Orlando Magic 127-126 Denver Nuggets

Dopo la battaglia durissima di Natale, i Denver Nuggets sono costretti a rimettersi in trincea sul campo dei Magic ma, questa volta, ne escono sconfitti. Orlando, sempre priva di Franz Wagner, trova un Anthony Black ispiratissimo: 38 punti con 7/11 dall’arco per il prodotto di Arkansas University. Dall’altra parte, continua a dominare Nikola Jokic: tripla doppia da 34 punti, 21 rimbalzi e 12 assist, una vera e propria macchina. Sono proprio due liberi del serbo a rimettere i Nuggets avanti di 1 a 11 secondi dal termine, ma Desmond Bane penetra e subisce un fallo (discutibile) di Brown: 2/2 dalla lunetta e vantaggio Magic. L’ultima replica ce l’ha Jamal Murray (24 punti), ma la sua soluzione fa dentro e fuori, con i tifosi di Orlando che esplodono di gioia. Denver non riesce a prendersi il secondo posto nella Western Conference, mentre Orlando supera Toronto e si prende la quarta piazza ad est.
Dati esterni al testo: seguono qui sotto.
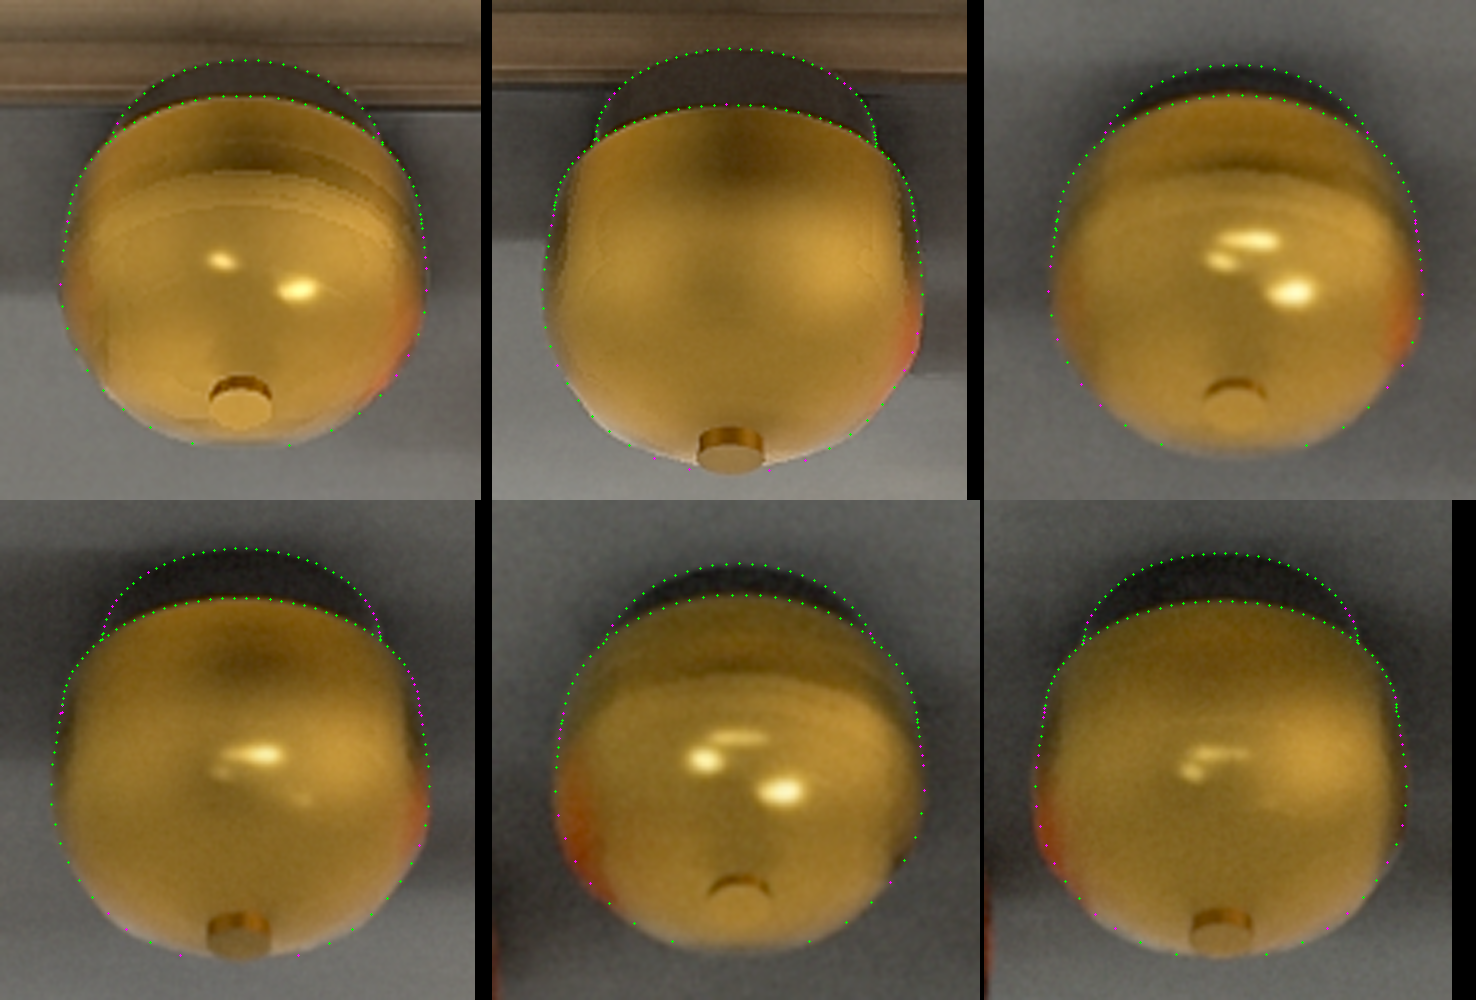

Minnesota Timberwolves 107-123 Brookly Nets

Sconfitta davvero inspiegabile per i Timberwolves che, a sorpresa, crollano totalmente contro i Brooklyn Nets. Dopo un primo tempo equilibrato, la squadra di coach Finch si scioglie nel terzo quarto (36-23) e non riesce a reagire neanche nei 12 minuti finali. Per gli ospiti gara incredibile di Cam Thomas che, uscendo dalla panchina, segna 30 punti in 19 minuti sul parquet. Molto bene anche Michael Porter Jr. (doppia doppia da 27+10 rimbalzi), vero leader della squadra della Grande Mela. Nei Wolves ci sono i 28 di Anthony Edwards, ma non bastano per sostenere un attacco molto in difficoltà. Minnesota colleziona la seconda sconfitta consecutiva e scende al sesto posto, con i Suns settimi sempre più vicini: vietato rilassarsi se non si vuole finire in zona play-in.

Gli altri risultati:

Sacramento Kings 113-107 Dallas Mavericks (top scorer: Russell Westbrook 21 – Cooper Flagg 23)
New Orleans Pelicans 114-123 Phoenix Suns (Trey Murphy III 24 – Devin Booker 20)
Atlanta Hawks 125-128 New York Knicks (Onyeka Okongwu 31 – Karl-Anthony Towns 36)
Miami Heat 142-116 Indiana Pacers (Andrew Wiggins 28 – Pascal Siakam 33)
Chicago Bulls 103-112 Milwaukee Bucks (Nikola Vucevic 16 – Giannis Antetokounmpo 29)
Houston Rockets 117-100 Cleveland Cavaliers (Kevin Durant 30 – Jaylon Tyson 23)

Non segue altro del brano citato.